Why some Maine coastal communities are up in arms about aquaculture

From oyster farms to cultivated seaweed and farm-raised salmon, aquaculture is often described as essential to the economic future of Maine’s fisheries in the face of a changing ecosystem. Warming waters from climate change are pushing lobster farther Down East and have shut down the shrimp fishery, and threats such as ocean acidification and invasive green crabs are harming Maine’s natural fisheries.

But opposition to several proposed projects suggests the hardest part of getting into aquaculture might be getting past the neighbors. All along the coast, neighbors argue that pending aquaculture ventures will create too much noise, use too much energy, attract too many birds and obstruct their opportunities for boating or lobstering. One questioned whether an oyster farm would make it hard for deer to swim from one point of land to another.

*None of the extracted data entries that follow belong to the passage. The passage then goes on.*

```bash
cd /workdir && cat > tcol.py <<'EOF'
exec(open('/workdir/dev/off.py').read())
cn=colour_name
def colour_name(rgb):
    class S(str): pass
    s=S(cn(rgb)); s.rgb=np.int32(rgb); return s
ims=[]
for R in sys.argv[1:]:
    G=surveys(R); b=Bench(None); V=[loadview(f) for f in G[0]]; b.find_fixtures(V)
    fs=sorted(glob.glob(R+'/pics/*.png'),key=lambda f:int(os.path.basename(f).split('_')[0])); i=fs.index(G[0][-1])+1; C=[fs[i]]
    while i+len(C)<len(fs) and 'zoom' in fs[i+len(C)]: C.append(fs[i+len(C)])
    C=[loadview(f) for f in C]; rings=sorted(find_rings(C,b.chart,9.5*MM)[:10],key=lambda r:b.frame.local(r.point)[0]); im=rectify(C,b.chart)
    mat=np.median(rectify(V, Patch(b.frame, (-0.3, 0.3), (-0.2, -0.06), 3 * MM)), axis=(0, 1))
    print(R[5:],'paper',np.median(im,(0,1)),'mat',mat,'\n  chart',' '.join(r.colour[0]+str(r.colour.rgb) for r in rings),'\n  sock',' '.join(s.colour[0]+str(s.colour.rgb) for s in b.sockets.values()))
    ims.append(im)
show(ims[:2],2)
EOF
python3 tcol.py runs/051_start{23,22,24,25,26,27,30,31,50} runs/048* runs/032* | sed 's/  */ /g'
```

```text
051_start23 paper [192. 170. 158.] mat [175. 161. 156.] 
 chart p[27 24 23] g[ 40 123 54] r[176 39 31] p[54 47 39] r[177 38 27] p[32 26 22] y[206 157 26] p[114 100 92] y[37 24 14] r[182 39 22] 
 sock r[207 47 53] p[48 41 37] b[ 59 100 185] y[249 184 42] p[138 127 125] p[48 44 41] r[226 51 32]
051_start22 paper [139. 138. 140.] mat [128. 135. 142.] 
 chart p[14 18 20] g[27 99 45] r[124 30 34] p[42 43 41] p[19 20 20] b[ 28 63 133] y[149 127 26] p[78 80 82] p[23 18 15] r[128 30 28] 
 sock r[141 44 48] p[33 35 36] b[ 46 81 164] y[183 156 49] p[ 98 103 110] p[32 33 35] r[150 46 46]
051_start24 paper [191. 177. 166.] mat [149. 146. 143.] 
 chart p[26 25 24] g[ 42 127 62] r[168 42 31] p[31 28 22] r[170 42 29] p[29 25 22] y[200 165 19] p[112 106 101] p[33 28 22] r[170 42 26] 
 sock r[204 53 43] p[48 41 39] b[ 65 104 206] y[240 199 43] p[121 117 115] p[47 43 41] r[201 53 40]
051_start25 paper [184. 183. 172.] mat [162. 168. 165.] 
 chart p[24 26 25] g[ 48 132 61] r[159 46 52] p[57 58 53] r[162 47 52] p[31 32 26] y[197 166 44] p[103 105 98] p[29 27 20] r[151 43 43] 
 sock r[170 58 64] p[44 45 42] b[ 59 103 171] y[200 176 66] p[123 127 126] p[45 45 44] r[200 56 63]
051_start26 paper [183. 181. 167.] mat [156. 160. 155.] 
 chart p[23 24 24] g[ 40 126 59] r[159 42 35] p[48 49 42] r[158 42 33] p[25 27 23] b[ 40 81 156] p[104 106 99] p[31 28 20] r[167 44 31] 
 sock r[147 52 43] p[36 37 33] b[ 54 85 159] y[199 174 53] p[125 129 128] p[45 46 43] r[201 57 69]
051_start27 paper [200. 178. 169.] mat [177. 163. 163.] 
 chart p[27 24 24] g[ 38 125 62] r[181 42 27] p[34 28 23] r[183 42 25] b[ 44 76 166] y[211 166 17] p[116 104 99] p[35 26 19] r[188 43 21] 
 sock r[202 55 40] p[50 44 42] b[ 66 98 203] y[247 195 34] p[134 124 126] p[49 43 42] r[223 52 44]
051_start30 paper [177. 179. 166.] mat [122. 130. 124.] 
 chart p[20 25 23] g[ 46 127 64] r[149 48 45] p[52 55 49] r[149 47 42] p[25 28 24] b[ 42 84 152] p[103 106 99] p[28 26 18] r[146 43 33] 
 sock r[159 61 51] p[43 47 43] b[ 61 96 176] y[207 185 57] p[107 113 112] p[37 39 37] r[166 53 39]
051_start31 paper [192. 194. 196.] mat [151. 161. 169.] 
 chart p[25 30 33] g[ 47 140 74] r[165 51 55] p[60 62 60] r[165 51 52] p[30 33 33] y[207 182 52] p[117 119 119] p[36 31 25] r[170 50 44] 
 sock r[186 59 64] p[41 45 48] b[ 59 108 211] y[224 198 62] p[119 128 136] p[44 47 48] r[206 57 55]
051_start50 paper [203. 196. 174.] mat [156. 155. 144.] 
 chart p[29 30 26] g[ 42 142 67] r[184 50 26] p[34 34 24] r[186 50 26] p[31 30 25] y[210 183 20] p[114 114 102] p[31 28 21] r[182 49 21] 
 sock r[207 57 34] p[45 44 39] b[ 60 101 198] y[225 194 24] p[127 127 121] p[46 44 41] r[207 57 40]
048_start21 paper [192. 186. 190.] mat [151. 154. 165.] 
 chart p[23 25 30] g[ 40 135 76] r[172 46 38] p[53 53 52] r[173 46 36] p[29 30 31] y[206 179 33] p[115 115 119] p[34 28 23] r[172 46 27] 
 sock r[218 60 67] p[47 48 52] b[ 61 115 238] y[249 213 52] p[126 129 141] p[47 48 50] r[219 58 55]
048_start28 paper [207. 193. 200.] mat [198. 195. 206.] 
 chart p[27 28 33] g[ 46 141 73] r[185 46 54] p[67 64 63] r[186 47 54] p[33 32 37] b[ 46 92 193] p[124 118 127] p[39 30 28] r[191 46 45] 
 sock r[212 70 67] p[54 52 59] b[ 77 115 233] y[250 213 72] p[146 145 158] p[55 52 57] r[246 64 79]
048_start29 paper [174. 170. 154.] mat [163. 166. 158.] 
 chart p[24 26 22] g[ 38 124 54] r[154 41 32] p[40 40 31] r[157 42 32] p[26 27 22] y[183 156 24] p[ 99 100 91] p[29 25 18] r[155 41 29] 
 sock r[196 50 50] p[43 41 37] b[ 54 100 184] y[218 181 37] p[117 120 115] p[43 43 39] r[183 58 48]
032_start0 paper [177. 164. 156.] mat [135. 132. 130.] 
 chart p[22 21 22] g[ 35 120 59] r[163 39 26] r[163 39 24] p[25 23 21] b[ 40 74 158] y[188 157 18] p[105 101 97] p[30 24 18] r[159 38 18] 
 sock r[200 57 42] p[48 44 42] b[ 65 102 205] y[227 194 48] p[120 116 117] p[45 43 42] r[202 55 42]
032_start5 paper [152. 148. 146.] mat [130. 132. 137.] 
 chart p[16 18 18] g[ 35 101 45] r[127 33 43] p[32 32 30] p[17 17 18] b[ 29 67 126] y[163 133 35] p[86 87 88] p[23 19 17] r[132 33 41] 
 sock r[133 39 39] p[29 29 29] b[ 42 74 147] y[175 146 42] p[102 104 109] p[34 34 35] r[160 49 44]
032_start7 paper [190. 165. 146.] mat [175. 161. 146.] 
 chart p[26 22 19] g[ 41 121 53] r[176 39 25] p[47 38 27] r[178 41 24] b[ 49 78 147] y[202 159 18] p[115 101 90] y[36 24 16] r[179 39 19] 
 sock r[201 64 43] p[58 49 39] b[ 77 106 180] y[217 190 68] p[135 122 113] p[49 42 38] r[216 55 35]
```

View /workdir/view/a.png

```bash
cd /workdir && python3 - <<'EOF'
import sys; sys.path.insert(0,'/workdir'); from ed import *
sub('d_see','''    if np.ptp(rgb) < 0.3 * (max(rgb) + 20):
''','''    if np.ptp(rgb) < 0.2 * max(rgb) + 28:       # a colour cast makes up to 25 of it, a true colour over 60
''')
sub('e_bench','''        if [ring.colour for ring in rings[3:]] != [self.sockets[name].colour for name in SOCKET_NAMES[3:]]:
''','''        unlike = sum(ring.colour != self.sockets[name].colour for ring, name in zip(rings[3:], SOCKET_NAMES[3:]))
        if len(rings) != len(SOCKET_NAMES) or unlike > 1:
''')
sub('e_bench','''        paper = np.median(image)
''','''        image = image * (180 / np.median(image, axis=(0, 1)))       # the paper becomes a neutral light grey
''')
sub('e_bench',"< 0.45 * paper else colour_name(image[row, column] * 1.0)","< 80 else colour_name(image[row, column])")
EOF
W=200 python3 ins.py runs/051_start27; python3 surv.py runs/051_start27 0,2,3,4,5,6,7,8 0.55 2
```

In Belfast, abutters to the land where Nordic Aquafarms hopes to put in a giant land-based farm to raise salmon have filed a lawsuit against the city, which they say hastily and secretly approved a zoning change the company needed to move forward.

In Brunswick, opponents of a proposed 40-acre oyster farm have hired not just attorneys, but a public relations expert, Crystal Canney, in the hopes of persuading the Department of Marine Resources not to approve the lease.